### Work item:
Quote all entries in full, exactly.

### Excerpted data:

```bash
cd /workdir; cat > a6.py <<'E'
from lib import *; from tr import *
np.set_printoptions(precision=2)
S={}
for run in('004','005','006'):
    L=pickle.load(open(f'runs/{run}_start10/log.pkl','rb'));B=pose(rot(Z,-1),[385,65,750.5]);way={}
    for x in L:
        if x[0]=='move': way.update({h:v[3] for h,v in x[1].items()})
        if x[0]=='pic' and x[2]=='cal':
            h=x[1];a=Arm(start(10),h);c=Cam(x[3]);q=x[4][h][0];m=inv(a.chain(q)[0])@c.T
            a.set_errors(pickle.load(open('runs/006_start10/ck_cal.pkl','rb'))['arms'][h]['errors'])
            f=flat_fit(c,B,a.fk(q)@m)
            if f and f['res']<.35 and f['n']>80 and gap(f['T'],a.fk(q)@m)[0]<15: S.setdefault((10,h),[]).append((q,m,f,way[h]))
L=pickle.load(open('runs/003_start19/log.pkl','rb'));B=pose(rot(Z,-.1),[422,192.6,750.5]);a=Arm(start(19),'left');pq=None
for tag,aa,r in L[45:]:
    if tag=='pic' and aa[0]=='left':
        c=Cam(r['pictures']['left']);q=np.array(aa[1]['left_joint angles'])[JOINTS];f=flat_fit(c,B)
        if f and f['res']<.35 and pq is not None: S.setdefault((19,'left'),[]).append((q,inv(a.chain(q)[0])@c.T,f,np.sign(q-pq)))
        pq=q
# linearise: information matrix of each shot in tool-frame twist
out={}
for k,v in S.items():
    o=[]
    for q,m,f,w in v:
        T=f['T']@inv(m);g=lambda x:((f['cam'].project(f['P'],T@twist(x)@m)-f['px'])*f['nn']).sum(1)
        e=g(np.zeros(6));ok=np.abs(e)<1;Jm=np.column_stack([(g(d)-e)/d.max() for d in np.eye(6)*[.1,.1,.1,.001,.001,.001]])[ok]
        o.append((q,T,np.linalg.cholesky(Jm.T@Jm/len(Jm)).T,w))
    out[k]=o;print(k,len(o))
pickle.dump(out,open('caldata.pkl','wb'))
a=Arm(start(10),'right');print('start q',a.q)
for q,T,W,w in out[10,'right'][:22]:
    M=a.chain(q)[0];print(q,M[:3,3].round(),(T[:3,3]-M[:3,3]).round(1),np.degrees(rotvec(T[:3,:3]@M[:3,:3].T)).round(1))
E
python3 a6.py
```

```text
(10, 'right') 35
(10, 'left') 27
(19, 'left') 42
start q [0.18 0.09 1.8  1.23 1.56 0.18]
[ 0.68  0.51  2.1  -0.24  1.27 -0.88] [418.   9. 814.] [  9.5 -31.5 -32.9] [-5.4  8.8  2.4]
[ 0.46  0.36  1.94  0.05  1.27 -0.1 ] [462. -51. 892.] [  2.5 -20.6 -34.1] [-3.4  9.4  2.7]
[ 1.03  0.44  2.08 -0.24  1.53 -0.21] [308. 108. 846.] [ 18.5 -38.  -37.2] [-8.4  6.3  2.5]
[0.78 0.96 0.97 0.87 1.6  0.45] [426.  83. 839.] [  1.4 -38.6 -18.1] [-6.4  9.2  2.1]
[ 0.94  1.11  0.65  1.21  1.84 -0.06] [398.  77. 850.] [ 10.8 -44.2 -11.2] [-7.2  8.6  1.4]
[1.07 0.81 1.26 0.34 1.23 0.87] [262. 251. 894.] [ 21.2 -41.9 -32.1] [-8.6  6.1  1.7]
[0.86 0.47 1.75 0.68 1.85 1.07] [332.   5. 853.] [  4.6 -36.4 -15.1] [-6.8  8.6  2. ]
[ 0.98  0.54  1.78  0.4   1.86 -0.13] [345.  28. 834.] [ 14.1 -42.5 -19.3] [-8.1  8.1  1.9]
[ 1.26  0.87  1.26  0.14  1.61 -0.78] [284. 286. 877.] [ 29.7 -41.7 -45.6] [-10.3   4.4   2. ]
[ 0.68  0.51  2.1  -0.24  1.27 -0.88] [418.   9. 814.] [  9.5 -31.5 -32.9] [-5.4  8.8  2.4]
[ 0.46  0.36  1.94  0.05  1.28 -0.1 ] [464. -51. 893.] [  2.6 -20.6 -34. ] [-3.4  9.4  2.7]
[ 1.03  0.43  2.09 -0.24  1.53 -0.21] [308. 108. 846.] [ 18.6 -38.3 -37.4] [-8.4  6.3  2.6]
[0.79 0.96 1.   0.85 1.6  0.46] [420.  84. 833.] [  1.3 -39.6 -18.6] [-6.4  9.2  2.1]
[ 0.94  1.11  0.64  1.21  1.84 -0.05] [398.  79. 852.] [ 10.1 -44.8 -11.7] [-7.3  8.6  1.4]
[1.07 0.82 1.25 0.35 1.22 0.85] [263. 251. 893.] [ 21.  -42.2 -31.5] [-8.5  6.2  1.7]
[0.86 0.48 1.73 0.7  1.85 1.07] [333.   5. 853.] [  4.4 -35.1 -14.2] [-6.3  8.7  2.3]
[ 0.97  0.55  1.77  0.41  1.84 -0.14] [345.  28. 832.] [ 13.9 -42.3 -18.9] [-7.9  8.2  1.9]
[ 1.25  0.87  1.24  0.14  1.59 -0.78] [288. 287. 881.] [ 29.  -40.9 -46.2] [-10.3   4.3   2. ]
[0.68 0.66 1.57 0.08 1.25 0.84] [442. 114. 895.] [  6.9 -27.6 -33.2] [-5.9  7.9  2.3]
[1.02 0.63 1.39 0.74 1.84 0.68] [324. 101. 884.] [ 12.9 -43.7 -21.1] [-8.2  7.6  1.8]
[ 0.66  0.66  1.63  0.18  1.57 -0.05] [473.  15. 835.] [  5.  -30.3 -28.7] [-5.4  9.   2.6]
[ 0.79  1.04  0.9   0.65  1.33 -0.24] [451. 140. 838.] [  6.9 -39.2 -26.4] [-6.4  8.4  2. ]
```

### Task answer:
```bash
cd /workdir; cat > a6.py <<'E'
from lib import *; from tr import *
np.set_printoptions(precision=2)
S={}
for run in('004','005','006'):
    L=pickle.load(open(f'runs/{run}_start10/log.pkl','rb'));B=pose(rot(Z,-1),[385,65,750.5]);way={}
    for x in L:
        if x[0]=='move': way.update({h:v[3] for h,v in x[1].items()})
        if x[0]=='pic' and x[2]=='cal':
            h=x[1];a=Arm(start(10),h);c=Cam(x[3]);q=x[4][h][0];m=inv(a.chain(q)[0])@c.T
            a.set_errors(pickle.load(open('runs/006_start10/ck_cal.pkl','rb'))['arms'][h]['errors'])
            f=flat_fit(c,B,a.fk(q)@m)
            if f and f['res']<.35 and f['n']>80 and gap(f['T'],a.fk(q)@m)[0]<15: S.setdefault((10,h),[]).append((q,m,f,way[h]))
L=pickle.load(open('runs/003_start19/log.pkl','rb'));B=pose(rot(Z,-.1),[422,192.6,750.5]);a=Arm(start(19),'left');pq=None
for tag,aa,r in L[45:]:
    if tag=='pic' and aa[0]=='left':
        c=Cam(r['pictures']['left']);q=np.array(aa[1]['left_joint angles'])[JOINTS];f=flat_fit(c,B)
        if f and f['res']<.35 and pq is not None: S.setdefault((19,'left'),[]).append((q,inv(a.chain(q)[0])@c.T,f,np.sign(q-pq)))
        pq=q
# linearise: information matrix of each shot in tool-frame twist
out={}
for k,v in S.items():
    o=[]
    for q,m,f,w in v:
        T=f['T']@inv(m);g=lambda x:((f['cam'].project(f['P'],T@twist(x)@m)-f['px'])*f['nn']).sum(1)
        e=g(np.zeros(6));ok=np.abs(e)<1;Jm=np.column_stack([(g(d)-e)/d.max() for d in np.eye(6)*[.1,.1,.1,.001,.001,.001]])[ok]
        o.append((q,T,np.linalg.cholesky(Jm.T@Jm/len(Jm)).T,w))
    out[k]=o;print(k,len(o))
pickle.dump(out,open('caldata.pkl','wb'))
a=Arm(start(10),'right');print('start q',a.q)
for q,T,W,w in out[10,'right'][:22]:
    M=a.chain(q)[0];print(q,M[:3,3].round(),(T[:3,3]-M[:3,3]).round(1),np.degrees(rotvec(T[:3,:3]@M[:3,:3].T)).round(1))
E
python3 a6.py
```

```text
(10, 'right') 35
(10, 'left') 27
(19, 'left') 42
start q [0.18 0.09 1.8  1.23 1.56 0.18]
[ 0.68  0.51  2.1  -0.24  1.27 -0.88] [418.   9. 814.] [  9.5 -31.5 -32.9] [-5.4  8.8  2.4]
[ 0.46  0.36  1.94  0.05  1.27 -0.1 ] [462. -51. 892.] [  2.5 -20.6 -34.1] [-3.4  9.4  2.7]
[ 1.03  0.44  2.08 -0.24  1.53 -0.21] [308. 108. 846.] [ 18.5 -38.  -37.2] [-8.4  6.3  2.5]
[0.78 0.96 0.97 0.87 1.6  0.45] [426.  83. 839.] [  1.4 -38.6 -18.1] [-6.4  9.2  2.1]
[ 0.94  1.11  0.65  1.21  1.84 -0.06] [398.  77. 850.] [ 10.8 -44.2 -11.2] [-7.2  8.6  1.4]
[1.07 0.81 1.26 0.34 1.23 0.87] [262. 251. 894.] [ 21.2 -41.9 -32.1] [-8.6  6.1  1.7]
[0.86 0.47 1.75 0.68 1.85 1.07] [332.   5. 853.] [  4.6 -36.4 -15.1] [-6.8  8.6  2. ]
[ 0.98  0.54  1.78  0.4   1.86 -0.13] [345.  28. 834.] [ 14.1 -42.5 -19.3] [-8.1  8.1  1.9]
[ 1.26  0.87  1.26  0.14  1.61 -0.78] [284. 286. 877.] [ 29.7 -41.7 -45.6] [-10.3   4.4   2. ]
[ 0.68  0.51  2.1  -0.24  1.27 -0.88] [418.   9. 814.] [  9.5 -31.5 -32.9] [-5.4  8.8  2.4]
[ 0.46  0.36  1.94  0.05  1.28 -0.1 ] [464. -51. 893.] [  2.6 -20.6 -34. ] [-3.4  9.4  2.7]
[ 1.03  0.43  2.09 -0.24  1.53 -0.21] [308. 108. 846.] [ 18.6 -38.3 -37.4] [-8.4  6.3  2.6]
[0.79 0.96 1.   0.85 1.6  0.46] [420.  84. 833.] [  1.3 -39.6 -18.6] [-6.4  9.2  2.1]
[ 0.94  1.11  0.64  1.21  1.84 -0.05] [398.  79. 852.] [ 10.1 -44.8 -11.7] [-7.3  8.6  1.4]
[1.07 0.82 1.25 0.35 1.22 0.85] [263. 251. 893.] [ 21.  -42.2 -31.5] [-8.5  6.2  1.7]
[0.86 0.48 1.73 0.7  1.85 1.07] [333.   5. 853.] [  4.4 -35.1 -14.2] [-6.3  8.7  2.3]
[ 0.97  0.55  1.77  0.41  1.84 -0.14] [345.  28. 832.] [ 13.9 -42.3 -18.9] [-7.9  8.2  1.9]
[ 1.25  0.87  1.24  0.14  1.59 -0.78] [288. 287. 881.] [ 29.  -40.9 -46.2] [-10.3   4.3   2. ]
[0.68 0.66 1.57 0.08 1.25 0.84] [442. 114. 895.] [  6.9 -27.6 -33.2] [-5.9  7.9  2.3]
[1.02 0.63 1.39 0.74 1.84 0.68] [324. 101. 884.] [ 12.9 -43.7 -21.1] [-8.2  7.6  1.8]
[ 0.66  0.66  1.63  0.18  1.57 -0.05] [473.  15. 835.] [  5.  -30.3 -28.7] [-5.4  9.   2.6]
[ 0.79  1.04  0.9   0.65  1.33 -0.24] [451. 140. 838.] [  6.9 -39.2 -26.4] [-6.4  8.4  2. ]
```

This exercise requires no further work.